– Ты ведь понимаешь? – спросила она. – То, о чем никогда не говорят вслух, и так оно под конец и оказывается тут, в дневниках и тетрадках, в укромных местах. А когда мы его находим, уже слишком поздно.

Ай Мин крепко держала тетрадь. Я сразу ее узнала: длинную и узкую, в форме крошечной двери, не туго прошитую хлопковой нитью. Книга записей.

– Так ты ее уже видела? – Я вновь промолчала, и Ай Мин грустно мне улыбнулась. – Это написано рукой моего отца. Понимаешь? Такой легкий почерк, такой искусный. Он всегда старался, когда писал, даже если иероглиф был простой. Он от природы был внимательный.

Она открыла тетрадь. Слова будто плавали на поверхности, двигаясь по собственной прихоти. Я попятилась. Ай Мин ни к чему было мне показывать, я и так знала, как оно выглядит.

– У меня свое ца-цзи, – продолжила она. – Но оно теперь повсюду, и я не знаю, как его хранить. Знаешь, Ма-ли, зачем мы ведем записи? Должна быть какая-то причина, но что пользы от того, чтобы хранить такие малозначительные вещи? Мой отец был великим композитором и великим музыкантом, но отказался от своего таланта, чтобы меня защитить. Он был очень честным человеком, очень искренним, и даже твоему отцу хотелось оставить частичку его себе на память. Даже твой отец его любил. Но ему позволили умереть. Прикончили его как скотину. И как мне это объяснят? Будь жив мой отец, меня бы тут не было. Я не была бы одна. А твой отец, он бы не… Ох, Ма-ли, прости. Мне так жаль.

И тут Ай Мин сделала то, чего я не видела с тех самых пор, как она приехала – больше месяца тому назад. Она не просто разрыдалась – ее охватило такое горе, что она даже не отвернулась и не закрыла лицо. И как же меня напугал ее плач – тихие причитания, от которых все рассыпалось на куски. Мне показалось, что она повторяет: “Помоги мне, помоги”. Я ужасно испугалась, что, если коснусь ее, боль Ай Мин вольется в мое тело и навсегда станет моей собственной. Мне было этого не вынести. Я отвернулась от нее. Ушла в свою комнату и закрыла за собой дверь.

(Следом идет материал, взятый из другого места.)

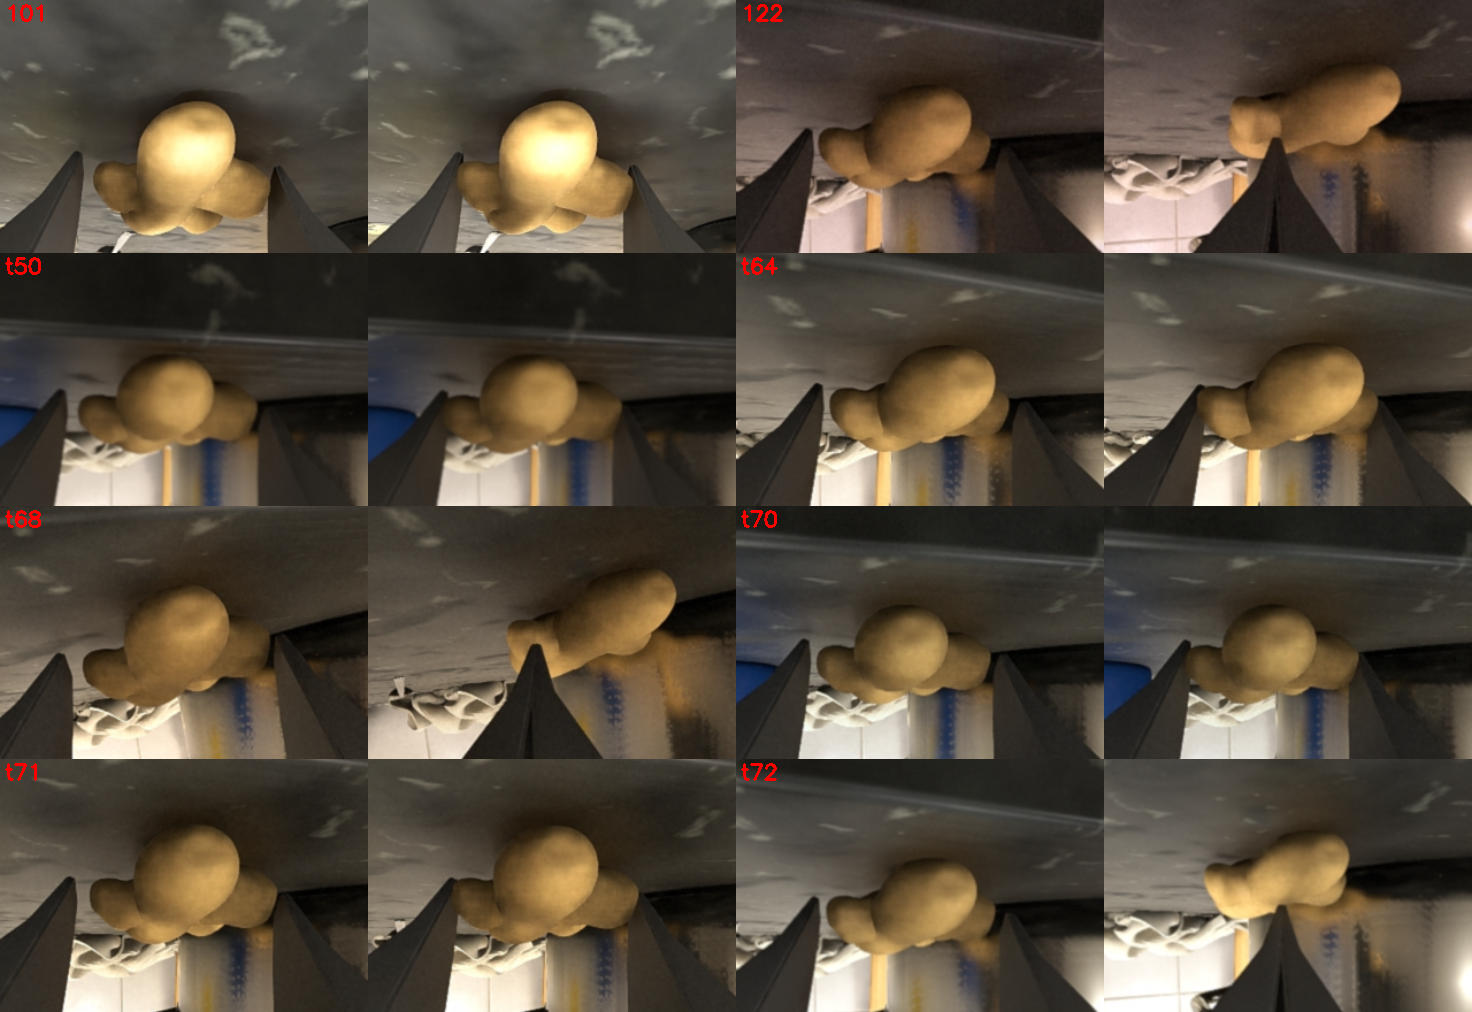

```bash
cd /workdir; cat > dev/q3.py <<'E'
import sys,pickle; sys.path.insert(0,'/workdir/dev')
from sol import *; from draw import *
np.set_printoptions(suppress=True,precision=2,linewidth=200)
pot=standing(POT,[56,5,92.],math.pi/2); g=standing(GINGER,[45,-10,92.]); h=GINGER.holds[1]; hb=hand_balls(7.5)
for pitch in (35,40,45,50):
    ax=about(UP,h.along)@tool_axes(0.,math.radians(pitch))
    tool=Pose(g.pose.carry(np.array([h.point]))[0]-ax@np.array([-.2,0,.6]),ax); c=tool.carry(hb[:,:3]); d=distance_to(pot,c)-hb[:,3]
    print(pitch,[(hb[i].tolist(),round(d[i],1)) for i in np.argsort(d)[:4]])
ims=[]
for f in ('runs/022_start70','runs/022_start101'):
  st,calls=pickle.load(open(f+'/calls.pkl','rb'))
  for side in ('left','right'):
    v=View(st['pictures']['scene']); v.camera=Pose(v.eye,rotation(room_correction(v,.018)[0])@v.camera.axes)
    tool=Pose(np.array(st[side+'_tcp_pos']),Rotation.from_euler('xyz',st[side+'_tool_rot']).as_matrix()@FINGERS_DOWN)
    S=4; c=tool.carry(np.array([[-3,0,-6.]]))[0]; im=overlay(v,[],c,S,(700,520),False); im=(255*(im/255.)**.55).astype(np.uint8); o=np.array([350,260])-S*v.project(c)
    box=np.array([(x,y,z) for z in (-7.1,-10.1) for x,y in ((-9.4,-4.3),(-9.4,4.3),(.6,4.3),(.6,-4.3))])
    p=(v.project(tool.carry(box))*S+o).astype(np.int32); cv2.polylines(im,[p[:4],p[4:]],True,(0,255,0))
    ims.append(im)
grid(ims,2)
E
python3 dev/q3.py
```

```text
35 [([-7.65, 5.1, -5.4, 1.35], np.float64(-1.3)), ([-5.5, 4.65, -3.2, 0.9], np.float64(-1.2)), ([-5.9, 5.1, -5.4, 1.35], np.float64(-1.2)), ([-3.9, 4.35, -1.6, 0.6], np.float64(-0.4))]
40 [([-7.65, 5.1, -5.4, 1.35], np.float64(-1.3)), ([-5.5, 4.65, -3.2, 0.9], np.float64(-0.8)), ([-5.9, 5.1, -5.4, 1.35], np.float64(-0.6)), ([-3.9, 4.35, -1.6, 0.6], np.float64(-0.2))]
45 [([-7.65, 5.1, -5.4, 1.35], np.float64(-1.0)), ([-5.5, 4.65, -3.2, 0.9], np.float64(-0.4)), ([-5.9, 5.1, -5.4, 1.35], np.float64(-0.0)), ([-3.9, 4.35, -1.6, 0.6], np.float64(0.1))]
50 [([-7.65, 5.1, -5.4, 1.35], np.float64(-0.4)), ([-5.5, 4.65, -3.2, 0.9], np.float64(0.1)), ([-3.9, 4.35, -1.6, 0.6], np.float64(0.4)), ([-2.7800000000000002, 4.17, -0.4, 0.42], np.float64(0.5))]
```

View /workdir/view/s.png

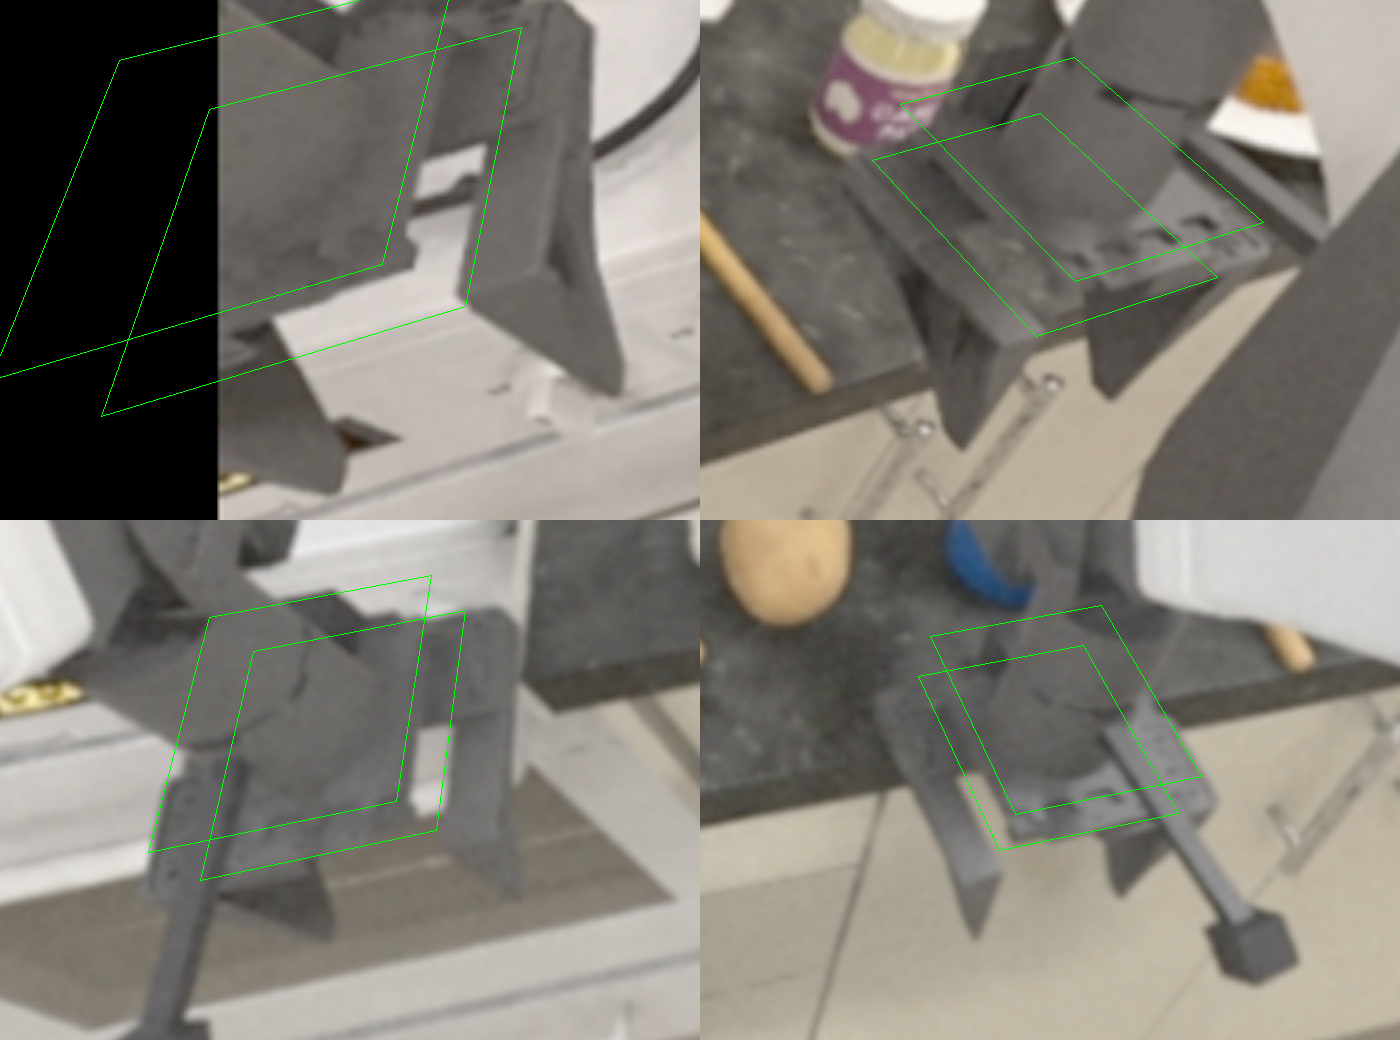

Комната показалась мне очень маленькой. Семья, прошептала я про себя, это драгоценная шкатулка; она не может открываться и закрываться когда угодно, просто потому, что мама так велела. Как же больно мне стало от папиного портрета на комоде. Нет, не из-за портрета – но из-за чувства, которое тот вызывал, болезненного, как ссадина, от которого все – даже моя любовь к маме и к Ай Мин – наполнялось горечью. Мне хотелось швырнуть фотографию на пол, но я боялась, что она настоящая, что в ней – сам отец и что, если я ее попорчу, он никогда не сможет вернуться домой. Дождь барабанил за окном, заглушая мои мысли. Стекая по подоконнику, он скользил и преображался, и все эти ручейки, то переполнявшиеся, то мелевшие, сливавшиеся и дрожавшие, сбивали меня с толку и зачаровывали. Неужели я так же мало значу? Удастся ли мне когда-нибудь хоть что-то изменить? Я вдруг вспомнила отцовский аромат, сладость словно молодых листьев или свежескошенной травы, запах его мыла. Его голос, со странно официальной речью: “Что желает дочь сказать отцу? Почему дочь плачет?” Ни у кого на свете больше не было такого голоса.

Я против воли вспомнила подслушанный мамин рассказ: когда папу нашли, он был практически без пожитков. Она говорила по телефону, по международной линии – с подругой в Гонконге. Мама сказала, что чемодан, который он брал с собой набитым, оказался пустым. Он от всего избавился, включая обручальное кольцо, портативный CD-плеер Sony и музыку. У него даже нашей фотографии при себе не было. Единственная записка, которую он оставил, была вовсе не прощальная. Он писал только, что есть долги, которых ему не оплатить, и ошибки, с которыми жить он не может, и что он хотел бы быть похороненным в Гонконге, на китайской границе. Писал, что любит нас.